Aug 212013
 
Content marketing

image courtesy of www.reliablesoft.net

I read a really good article today written by Mark Schaefer for Ragan on content marketing. It echoed a lot of things I stress to clients each day about content marketing done right. It also added a perspective I hadn’t considered — that content marketing done right might redeem the concept of social media marketing.

Too many companies make a halfhearted and purely tactical stab at social media without connecting it to strategy. The Facebook page and Twitter account, check mentality. Then they don’t prioritize it, assign it to their most junior staff and eventually complain there is no demonstrated ROI.

However, they are aided and abetted in this disconnect from business value by too many social media gurus and evangelists, who refuse to articulate any link between social media activity and positive business outcomes:

The legitimate idea of social media marketing has become lost in a sea of simplistic guru-isms like, “It’s all about the conversation,” “It’s all about the listening,” and, of course, the famous, “Measuring the ROI of social media is like measuring the ROI of your mother.” All of these handy sayings are simply a disservice to businesses everywhere.

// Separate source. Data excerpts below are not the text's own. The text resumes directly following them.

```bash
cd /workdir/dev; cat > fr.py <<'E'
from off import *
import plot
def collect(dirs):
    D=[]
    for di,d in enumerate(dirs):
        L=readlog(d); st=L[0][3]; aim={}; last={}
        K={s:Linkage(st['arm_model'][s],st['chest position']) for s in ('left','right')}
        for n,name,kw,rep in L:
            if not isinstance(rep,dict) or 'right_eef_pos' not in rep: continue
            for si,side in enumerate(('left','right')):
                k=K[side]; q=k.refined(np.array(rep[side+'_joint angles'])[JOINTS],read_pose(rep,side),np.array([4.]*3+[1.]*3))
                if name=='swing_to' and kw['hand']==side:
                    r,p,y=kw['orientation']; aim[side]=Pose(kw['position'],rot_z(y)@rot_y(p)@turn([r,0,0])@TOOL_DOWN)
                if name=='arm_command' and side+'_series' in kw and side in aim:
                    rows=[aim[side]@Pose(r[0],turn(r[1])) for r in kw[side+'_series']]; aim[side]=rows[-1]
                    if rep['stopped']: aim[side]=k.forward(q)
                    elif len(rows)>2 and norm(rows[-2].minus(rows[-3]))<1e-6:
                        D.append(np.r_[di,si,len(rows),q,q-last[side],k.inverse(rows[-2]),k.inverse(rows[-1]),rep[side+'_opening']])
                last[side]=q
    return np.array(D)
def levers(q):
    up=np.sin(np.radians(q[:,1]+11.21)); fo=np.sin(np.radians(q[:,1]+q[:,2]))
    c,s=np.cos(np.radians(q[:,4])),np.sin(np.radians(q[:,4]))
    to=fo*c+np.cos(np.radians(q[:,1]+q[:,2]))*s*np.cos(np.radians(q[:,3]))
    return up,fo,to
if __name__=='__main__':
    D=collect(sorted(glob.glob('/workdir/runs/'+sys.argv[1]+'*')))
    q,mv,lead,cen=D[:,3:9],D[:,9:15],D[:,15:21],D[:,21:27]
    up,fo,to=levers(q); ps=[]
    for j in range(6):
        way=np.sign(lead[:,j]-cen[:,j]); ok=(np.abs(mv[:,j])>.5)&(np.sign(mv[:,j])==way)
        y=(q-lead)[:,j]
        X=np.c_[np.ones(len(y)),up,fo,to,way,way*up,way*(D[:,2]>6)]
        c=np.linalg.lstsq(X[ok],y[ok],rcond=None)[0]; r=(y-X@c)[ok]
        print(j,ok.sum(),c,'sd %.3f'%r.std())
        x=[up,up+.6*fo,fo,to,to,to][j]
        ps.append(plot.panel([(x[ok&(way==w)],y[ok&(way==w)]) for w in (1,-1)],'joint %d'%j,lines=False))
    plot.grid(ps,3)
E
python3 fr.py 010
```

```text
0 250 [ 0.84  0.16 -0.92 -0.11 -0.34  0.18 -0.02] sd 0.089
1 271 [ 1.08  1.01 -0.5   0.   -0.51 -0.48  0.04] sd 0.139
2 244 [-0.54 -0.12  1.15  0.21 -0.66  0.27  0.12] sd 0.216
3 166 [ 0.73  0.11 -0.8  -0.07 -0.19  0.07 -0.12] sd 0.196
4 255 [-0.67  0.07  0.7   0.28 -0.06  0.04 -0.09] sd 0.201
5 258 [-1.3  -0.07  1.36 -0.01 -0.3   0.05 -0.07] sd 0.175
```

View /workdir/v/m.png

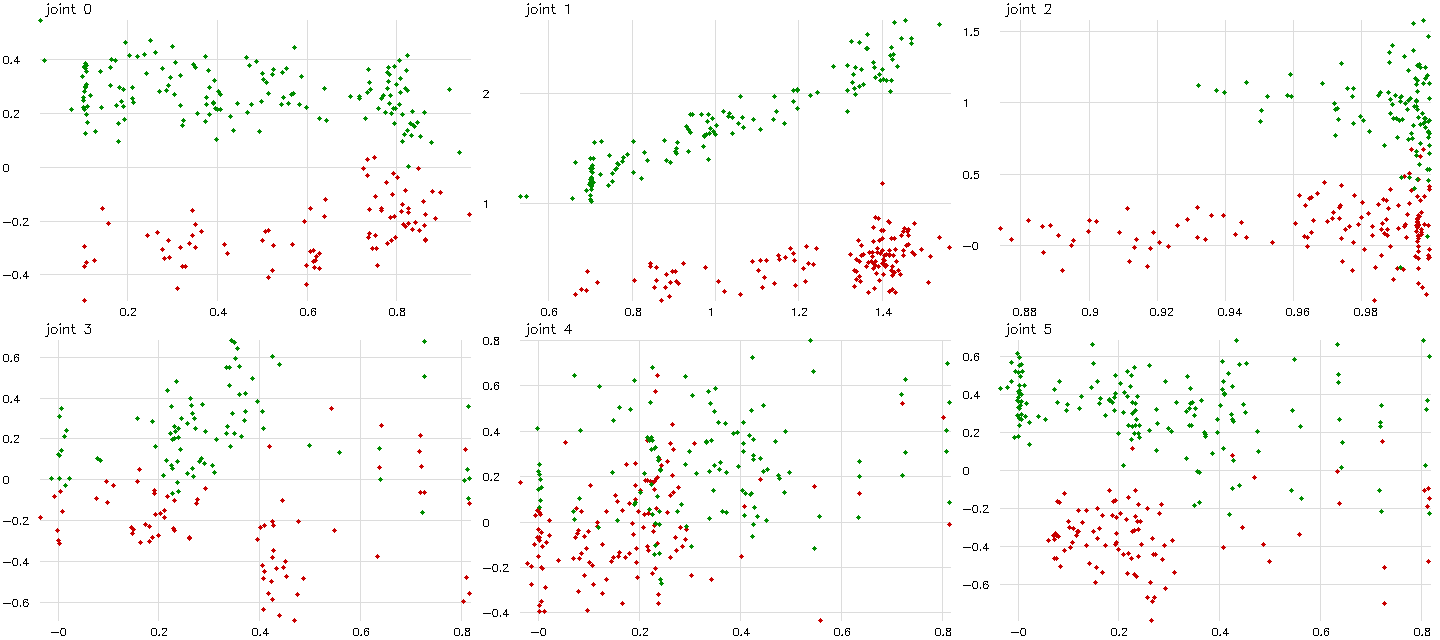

Content marketing done right succeeds “by creating brand-related content that is so good it is even better than mainstream news and entertainment.” Amen! Content marketing is challenging because it demands constant effort, and it challenges the company producing it to express clearly why their customers should pay attention and engage.

Content marketing is a red hot term today, analogous to what social media was three years ago. Consumers have the technical tools to filter out all types of advertising. Consumers demand something of value in exchange for their time. Social media is a channel to deliver that content to them, encouraging engagement and if interest is great enough a purchase.

Content marketing might represent a “do-over” for social media. We have an opportunity to have a more mature focus and put the emphasis on real business results instead of a strategy based on the fear of being left behind because we don’t have a Facebook page.

That’s a very thought provoking statement. But whether content marketing is a do-over for social media or not, we need to push our clients and ourselves to get it right.